Sweden: the disappearance of cash

Sweden: the disappearance of cash

Christophe Bourbier, Chairman of Limonetik

Payment by cash is no longer accepted at the Abba museum in Stockholm. Why? According to one member of the group, whose son’s flat was robbed, ready money makes easy prey for criminals.

Welcome to the land of electronic transaction!

In Sweden, cash payments represent only 3% of total transactions, compared to 9% across the Eurozone. From sports centres to bus tickets, from shops to services, the credit card or mobile phone are used everywhere. Two reasons are clearly alluded to by retailers who reject bank notes and coins: they are protected from burglaries and observe time savings on transactions. Indeed, electronic payments are processed noticeably quicker than cash payments. For banks, it is the same story. Some have already taken the step of stopping to accept payments in cash. Such is the case of Swedbank for whom cash payments accounted for only 5% of total transactions. They foresee a bleak future for cash and predict a disappearance before 2030. The figures speak for themselves: the number of bank robberies reduced from 110 in 2010 to 16 in 2011. But at the same time, the rate of cyber criminality increased seven fold between 2000 and 2011. A shift in criminal methods has clearly occurred.

The Scandinavian love affair with new technology

The Swedes, like their northern European neighbours, have taken easily to electronic systems of payment. Electronic payments start from a young age: a Swede may become a credit card holder from the age of just 13. However, it is increasingly difficult for old people to adapt to new technology. The change is too abrupt for them. Some of them are unable to memorise their PIN number and resort to writing it down… Not very secure! Credit cards mean a significant monthly cost due to the cost of possessing a card. Another disadvantage for the consumers is the total loss of anonymity because each transaction is automatically recorded. They are being watched.

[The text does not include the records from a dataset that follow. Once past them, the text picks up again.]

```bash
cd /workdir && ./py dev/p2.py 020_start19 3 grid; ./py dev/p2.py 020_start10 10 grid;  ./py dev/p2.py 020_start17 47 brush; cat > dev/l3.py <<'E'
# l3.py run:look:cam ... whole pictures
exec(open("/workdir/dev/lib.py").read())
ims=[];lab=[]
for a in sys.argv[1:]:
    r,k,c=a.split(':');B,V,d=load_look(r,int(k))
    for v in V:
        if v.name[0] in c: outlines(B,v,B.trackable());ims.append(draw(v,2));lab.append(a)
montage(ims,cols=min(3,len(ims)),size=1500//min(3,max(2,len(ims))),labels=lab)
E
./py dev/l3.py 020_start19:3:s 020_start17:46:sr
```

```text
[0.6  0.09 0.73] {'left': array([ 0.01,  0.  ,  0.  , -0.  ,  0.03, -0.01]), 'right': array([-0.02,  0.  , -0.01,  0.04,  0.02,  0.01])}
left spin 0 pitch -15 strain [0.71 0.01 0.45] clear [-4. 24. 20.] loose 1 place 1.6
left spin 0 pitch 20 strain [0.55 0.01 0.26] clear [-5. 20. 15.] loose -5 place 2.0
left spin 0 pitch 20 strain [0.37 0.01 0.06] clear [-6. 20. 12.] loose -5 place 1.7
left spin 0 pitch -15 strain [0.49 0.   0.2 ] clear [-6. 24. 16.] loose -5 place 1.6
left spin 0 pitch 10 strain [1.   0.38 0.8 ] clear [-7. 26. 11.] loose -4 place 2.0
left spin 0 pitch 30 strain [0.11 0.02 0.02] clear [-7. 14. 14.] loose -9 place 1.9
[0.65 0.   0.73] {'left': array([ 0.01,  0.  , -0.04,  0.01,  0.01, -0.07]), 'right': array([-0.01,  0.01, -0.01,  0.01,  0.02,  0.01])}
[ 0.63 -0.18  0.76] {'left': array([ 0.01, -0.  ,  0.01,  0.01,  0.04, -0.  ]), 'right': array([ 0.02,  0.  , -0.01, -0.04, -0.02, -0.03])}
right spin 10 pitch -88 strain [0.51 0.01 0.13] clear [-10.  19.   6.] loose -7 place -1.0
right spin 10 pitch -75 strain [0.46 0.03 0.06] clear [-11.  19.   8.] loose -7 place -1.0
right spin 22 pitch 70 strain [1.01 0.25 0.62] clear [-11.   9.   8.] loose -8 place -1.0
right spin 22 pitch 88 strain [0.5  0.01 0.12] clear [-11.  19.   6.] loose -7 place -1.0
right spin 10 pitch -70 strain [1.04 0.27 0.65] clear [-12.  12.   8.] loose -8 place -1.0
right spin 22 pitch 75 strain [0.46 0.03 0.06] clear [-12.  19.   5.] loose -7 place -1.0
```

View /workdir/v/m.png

So the question arises, is the Swedish transition away from cash a way to make tax evasion and undeclared payments more difficult?

For whatever reason, Sweden, which was one of the first European countries to introduce bank notes in the 17th Century, may become one of the first countries to say goodbye to them. That could spell the beginning of the end for the bank note. For the time being the EU remains notably silent on the matter.